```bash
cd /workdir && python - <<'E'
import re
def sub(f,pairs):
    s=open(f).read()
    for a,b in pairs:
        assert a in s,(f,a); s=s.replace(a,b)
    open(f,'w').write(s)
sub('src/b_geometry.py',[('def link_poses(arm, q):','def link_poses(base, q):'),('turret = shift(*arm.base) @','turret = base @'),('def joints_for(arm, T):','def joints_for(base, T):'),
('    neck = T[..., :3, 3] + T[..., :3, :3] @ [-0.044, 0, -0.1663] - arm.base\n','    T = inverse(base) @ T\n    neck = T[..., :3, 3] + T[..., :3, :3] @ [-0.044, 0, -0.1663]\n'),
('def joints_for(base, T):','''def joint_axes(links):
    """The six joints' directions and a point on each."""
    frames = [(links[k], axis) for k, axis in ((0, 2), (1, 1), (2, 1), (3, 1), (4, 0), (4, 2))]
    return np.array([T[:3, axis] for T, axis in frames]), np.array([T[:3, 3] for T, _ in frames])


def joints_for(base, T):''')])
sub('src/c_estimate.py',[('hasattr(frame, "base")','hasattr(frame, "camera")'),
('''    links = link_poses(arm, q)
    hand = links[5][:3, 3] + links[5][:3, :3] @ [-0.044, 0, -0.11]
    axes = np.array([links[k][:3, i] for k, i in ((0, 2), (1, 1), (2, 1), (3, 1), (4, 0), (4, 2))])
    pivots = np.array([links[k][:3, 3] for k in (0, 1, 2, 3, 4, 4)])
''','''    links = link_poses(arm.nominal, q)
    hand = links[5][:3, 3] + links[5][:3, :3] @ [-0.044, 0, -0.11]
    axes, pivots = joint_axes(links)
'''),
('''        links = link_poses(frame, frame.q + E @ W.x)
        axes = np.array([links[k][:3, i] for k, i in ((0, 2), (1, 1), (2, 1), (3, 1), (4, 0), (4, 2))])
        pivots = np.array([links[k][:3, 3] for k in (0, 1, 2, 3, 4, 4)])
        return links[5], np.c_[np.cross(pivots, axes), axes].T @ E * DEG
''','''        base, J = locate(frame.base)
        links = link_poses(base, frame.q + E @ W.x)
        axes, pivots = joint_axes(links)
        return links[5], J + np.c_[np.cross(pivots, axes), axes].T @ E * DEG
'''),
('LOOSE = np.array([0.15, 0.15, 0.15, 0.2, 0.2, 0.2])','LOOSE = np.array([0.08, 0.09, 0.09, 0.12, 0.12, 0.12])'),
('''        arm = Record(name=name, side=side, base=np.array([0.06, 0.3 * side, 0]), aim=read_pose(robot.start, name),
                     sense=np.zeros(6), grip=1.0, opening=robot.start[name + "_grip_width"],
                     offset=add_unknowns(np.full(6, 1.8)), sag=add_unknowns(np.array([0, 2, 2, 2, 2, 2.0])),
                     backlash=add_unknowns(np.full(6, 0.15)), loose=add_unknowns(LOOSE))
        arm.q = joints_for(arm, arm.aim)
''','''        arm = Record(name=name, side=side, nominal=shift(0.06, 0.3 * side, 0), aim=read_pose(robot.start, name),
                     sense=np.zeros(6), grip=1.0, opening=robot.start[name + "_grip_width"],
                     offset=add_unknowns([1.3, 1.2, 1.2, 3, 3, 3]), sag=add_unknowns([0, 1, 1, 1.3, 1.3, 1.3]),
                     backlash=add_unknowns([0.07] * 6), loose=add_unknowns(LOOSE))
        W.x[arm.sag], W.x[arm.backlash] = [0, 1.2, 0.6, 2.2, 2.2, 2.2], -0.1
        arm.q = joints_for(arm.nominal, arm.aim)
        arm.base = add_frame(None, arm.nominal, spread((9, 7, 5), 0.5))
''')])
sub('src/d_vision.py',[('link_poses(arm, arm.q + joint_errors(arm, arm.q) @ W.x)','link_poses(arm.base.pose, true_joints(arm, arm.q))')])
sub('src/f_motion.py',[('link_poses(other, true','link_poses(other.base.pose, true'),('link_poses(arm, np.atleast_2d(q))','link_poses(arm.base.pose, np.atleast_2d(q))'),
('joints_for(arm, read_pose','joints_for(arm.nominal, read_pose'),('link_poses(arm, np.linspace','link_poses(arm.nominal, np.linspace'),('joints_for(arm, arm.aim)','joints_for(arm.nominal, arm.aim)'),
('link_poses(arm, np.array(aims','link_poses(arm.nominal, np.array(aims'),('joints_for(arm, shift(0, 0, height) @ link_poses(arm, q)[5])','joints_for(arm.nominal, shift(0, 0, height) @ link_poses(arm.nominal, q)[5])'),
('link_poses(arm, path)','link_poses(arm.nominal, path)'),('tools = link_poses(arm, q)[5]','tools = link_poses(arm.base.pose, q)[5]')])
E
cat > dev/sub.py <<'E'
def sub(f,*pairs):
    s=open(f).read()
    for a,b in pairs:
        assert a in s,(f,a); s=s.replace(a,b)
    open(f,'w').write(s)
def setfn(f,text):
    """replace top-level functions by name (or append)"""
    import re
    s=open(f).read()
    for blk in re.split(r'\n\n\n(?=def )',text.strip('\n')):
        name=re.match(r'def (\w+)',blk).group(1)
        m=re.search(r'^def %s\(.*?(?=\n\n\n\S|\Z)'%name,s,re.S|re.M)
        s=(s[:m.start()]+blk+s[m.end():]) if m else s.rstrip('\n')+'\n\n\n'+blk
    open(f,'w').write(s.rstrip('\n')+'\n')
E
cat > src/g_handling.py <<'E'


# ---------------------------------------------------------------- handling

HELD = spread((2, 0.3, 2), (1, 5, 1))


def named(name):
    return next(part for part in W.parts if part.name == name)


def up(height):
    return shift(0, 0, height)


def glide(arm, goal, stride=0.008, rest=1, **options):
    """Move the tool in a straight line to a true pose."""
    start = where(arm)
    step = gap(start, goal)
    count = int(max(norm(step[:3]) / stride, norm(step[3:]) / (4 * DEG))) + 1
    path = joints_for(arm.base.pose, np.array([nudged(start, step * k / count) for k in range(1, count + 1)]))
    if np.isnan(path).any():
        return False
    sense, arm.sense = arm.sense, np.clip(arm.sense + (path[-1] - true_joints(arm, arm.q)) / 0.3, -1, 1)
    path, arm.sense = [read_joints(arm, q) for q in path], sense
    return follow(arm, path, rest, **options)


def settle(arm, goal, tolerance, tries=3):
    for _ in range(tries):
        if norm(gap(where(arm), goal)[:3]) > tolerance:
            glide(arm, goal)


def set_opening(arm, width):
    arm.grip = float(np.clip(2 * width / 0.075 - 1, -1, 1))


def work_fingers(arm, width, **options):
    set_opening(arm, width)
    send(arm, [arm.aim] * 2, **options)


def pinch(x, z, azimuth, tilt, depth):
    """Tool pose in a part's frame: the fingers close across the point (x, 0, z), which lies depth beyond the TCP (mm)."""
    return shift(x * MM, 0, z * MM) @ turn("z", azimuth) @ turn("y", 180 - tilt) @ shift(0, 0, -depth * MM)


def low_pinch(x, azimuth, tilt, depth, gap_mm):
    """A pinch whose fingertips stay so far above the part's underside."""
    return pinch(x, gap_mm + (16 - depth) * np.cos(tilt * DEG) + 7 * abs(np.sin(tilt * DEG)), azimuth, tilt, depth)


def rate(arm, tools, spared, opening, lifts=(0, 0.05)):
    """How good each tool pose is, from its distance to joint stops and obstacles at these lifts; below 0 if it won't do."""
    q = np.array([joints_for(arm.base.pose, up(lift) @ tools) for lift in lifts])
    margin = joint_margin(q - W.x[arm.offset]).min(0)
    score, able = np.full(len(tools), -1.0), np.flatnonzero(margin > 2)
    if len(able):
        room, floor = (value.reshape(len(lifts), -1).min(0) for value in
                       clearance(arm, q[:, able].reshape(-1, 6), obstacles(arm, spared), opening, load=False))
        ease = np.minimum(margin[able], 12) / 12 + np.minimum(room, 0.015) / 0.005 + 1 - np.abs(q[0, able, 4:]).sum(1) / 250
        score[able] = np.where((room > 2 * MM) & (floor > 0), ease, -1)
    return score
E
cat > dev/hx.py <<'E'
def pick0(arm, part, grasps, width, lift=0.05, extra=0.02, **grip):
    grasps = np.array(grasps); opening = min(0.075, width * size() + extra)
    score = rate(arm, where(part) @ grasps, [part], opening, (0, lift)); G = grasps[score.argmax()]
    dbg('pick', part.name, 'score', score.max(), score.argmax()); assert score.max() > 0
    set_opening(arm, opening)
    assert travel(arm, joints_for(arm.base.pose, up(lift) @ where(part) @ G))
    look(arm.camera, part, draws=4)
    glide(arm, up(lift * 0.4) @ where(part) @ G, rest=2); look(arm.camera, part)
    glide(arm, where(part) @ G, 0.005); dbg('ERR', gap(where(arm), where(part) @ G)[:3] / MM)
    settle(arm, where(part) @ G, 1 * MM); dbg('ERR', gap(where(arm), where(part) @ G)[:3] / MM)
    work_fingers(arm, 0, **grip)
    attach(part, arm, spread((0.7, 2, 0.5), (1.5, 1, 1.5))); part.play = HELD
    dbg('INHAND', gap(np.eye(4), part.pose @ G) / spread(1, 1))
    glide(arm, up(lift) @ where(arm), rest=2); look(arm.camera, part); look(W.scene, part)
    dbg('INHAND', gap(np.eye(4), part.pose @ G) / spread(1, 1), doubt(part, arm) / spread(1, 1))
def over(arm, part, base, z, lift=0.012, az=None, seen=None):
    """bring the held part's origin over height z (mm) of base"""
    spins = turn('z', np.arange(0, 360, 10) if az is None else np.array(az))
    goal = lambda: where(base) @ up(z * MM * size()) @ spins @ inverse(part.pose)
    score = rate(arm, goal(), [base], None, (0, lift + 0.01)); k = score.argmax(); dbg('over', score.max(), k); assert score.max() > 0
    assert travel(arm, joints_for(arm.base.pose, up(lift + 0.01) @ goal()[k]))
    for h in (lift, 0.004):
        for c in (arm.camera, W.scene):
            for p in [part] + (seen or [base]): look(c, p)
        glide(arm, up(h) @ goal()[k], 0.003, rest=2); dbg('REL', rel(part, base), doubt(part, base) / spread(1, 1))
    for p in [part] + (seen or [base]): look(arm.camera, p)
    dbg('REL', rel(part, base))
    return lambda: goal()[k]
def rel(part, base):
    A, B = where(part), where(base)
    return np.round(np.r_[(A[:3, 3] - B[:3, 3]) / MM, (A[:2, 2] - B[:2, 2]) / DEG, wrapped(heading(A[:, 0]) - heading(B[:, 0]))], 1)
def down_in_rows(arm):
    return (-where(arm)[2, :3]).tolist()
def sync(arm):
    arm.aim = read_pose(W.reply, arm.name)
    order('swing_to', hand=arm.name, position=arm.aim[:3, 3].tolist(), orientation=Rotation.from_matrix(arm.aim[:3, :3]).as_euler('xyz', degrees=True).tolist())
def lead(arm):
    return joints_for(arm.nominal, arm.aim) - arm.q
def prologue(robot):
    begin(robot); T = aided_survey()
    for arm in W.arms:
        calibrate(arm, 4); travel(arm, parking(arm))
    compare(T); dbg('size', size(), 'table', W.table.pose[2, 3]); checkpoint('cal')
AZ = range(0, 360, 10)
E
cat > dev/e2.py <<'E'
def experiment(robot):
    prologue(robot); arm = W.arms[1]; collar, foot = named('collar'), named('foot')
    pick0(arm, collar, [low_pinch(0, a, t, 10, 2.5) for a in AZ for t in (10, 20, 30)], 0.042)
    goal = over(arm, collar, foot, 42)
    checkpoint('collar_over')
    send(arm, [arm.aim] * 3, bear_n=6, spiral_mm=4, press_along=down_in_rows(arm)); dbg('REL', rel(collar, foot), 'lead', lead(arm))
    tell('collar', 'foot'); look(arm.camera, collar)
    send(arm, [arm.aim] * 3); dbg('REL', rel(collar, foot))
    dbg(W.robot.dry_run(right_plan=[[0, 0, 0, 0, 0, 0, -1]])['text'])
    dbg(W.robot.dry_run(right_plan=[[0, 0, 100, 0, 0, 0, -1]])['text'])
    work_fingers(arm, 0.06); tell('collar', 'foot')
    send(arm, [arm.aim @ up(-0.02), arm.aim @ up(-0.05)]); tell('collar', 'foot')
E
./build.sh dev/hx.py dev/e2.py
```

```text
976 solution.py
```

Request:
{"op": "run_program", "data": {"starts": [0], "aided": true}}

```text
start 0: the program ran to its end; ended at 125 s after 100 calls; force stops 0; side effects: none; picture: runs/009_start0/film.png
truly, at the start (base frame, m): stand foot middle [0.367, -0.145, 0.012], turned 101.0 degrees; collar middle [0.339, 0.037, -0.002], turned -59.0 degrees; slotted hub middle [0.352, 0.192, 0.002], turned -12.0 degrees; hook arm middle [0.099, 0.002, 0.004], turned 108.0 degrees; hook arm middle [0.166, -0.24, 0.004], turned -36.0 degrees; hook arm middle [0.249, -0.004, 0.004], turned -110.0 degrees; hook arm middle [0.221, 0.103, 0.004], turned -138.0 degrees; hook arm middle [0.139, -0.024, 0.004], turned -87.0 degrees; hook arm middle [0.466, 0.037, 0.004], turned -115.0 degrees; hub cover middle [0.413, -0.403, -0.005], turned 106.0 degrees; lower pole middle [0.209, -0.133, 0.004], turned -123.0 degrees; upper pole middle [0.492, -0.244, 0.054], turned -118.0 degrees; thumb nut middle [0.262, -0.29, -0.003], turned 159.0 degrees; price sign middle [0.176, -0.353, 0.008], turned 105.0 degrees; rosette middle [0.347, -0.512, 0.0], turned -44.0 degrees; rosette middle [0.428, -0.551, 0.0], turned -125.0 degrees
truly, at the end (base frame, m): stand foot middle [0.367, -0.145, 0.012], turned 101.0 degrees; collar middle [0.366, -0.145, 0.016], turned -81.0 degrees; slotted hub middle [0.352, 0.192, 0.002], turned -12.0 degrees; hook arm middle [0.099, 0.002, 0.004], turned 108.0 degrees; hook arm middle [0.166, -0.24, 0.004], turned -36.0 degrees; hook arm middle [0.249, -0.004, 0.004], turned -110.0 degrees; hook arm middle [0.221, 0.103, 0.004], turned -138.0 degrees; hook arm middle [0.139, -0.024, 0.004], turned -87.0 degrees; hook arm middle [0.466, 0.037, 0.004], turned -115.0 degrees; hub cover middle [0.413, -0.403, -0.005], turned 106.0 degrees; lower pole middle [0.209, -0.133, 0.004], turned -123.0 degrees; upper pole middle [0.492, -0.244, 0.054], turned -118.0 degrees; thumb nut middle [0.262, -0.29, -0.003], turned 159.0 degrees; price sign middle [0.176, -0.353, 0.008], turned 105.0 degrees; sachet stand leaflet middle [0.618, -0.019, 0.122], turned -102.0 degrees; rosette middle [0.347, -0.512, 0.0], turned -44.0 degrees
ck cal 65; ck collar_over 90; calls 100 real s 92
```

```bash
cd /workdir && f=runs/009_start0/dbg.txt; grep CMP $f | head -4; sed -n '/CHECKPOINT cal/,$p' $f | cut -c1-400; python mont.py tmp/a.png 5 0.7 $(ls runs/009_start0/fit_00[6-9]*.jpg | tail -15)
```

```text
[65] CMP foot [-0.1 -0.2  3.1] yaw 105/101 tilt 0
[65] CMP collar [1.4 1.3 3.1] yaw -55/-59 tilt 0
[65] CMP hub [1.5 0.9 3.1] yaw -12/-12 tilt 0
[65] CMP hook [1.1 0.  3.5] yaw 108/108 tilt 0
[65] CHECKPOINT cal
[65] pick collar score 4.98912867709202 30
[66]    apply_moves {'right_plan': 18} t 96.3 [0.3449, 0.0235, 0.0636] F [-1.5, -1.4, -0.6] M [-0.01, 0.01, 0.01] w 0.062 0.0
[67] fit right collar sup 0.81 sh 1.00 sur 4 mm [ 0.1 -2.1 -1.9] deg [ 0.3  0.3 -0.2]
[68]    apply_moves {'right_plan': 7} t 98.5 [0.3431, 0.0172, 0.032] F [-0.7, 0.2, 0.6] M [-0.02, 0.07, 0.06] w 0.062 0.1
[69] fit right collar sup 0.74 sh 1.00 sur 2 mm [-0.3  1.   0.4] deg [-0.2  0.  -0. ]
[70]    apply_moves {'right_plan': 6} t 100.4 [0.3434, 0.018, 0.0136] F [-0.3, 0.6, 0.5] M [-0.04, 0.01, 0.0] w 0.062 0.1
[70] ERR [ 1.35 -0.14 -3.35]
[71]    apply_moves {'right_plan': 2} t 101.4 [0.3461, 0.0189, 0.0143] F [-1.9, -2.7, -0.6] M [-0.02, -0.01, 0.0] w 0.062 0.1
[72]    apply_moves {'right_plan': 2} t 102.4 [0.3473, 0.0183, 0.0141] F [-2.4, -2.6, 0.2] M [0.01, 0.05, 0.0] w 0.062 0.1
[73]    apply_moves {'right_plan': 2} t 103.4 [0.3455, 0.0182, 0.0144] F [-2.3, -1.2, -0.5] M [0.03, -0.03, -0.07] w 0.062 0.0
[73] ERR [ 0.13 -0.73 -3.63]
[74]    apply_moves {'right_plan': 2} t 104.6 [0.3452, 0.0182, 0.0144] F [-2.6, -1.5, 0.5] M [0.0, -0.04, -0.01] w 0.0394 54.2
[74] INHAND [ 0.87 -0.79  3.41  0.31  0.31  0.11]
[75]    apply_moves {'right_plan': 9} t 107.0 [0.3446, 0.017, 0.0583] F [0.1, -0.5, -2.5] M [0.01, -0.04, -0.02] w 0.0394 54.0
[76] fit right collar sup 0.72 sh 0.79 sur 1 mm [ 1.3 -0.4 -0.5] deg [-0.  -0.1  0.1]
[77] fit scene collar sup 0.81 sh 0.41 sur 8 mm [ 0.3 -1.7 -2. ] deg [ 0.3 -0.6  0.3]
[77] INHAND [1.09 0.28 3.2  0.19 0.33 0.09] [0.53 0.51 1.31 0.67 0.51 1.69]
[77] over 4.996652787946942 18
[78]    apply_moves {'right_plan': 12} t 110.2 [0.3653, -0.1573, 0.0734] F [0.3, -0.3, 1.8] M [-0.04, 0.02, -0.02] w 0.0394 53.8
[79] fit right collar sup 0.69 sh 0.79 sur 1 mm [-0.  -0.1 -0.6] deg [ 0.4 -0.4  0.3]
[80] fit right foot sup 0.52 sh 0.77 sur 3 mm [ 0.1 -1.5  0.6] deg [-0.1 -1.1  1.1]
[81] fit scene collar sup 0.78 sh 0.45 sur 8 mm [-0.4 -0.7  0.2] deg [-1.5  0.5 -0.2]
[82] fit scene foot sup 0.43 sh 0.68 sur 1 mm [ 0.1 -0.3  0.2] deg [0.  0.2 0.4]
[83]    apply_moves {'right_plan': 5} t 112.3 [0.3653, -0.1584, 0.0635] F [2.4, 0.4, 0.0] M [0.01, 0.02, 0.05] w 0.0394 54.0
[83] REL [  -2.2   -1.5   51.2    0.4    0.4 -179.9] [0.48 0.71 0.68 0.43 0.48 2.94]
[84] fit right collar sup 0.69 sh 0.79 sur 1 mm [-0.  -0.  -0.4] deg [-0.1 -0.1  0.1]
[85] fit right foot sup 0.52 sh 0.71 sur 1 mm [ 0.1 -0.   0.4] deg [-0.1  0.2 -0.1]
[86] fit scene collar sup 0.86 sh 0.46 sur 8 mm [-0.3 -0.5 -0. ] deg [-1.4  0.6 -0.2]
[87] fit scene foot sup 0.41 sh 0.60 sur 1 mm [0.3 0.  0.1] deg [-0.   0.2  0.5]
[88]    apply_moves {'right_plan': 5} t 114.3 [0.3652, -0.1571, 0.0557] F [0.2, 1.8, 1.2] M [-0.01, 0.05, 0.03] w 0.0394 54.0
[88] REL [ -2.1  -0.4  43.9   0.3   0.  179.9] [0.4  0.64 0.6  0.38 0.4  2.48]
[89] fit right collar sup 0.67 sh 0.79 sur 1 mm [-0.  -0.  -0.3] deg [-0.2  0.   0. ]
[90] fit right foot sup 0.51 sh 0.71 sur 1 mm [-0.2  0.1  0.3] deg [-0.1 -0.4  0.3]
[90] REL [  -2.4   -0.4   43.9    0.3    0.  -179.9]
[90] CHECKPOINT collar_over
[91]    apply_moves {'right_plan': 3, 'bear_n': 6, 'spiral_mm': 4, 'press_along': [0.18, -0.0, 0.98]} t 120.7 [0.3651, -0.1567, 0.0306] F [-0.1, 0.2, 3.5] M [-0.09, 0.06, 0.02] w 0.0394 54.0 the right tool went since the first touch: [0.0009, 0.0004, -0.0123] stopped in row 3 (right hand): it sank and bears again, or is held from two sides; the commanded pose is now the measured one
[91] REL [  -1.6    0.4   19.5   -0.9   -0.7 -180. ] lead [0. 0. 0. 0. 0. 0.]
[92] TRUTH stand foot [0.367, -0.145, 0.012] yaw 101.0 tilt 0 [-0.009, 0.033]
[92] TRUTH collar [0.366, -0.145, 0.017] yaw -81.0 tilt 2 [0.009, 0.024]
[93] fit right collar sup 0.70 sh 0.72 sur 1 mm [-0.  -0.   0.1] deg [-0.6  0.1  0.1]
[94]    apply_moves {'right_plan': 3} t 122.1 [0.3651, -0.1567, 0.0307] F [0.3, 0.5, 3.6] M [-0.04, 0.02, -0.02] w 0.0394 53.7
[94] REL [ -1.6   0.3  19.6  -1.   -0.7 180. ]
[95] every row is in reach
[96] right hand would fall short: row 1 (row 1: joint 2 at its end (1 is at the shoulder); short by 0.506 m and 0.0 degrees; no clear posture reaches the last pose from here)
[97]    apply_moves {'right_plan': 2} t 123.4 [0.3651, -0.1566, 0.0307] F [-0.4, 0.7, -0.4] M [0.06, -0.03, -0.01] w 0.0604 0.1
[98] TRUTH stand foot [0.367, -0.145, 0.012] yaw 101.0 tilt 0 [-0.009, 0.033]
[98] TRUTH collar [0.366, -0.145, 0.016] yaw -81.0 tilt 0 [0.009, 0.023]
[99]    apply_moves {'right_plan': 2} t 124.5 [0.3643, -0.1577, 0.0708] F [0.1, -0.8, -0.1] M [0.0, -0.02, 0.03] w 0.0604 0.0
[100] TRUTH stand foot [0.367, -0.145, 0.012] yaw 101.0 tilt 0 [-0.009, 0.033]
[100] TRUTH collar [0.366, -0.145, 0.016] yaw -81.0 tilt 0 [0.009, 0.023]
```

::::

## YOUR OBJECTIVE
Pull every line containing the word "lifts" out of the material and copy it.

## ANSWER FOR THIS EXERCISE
def rate(arm, tools, spared, opening, lifts=(0, 0.05)):
    """How good each tool pose is, from its distance to joint stops and obstacles at these lifts; below 0 if it won't do."""
    q = np.array([joints_for(arm.base.pose, up(lift) @ tools) for lift in lifts])
        room, floor = (value.reshape(len(lifts), -1).min(0) for value in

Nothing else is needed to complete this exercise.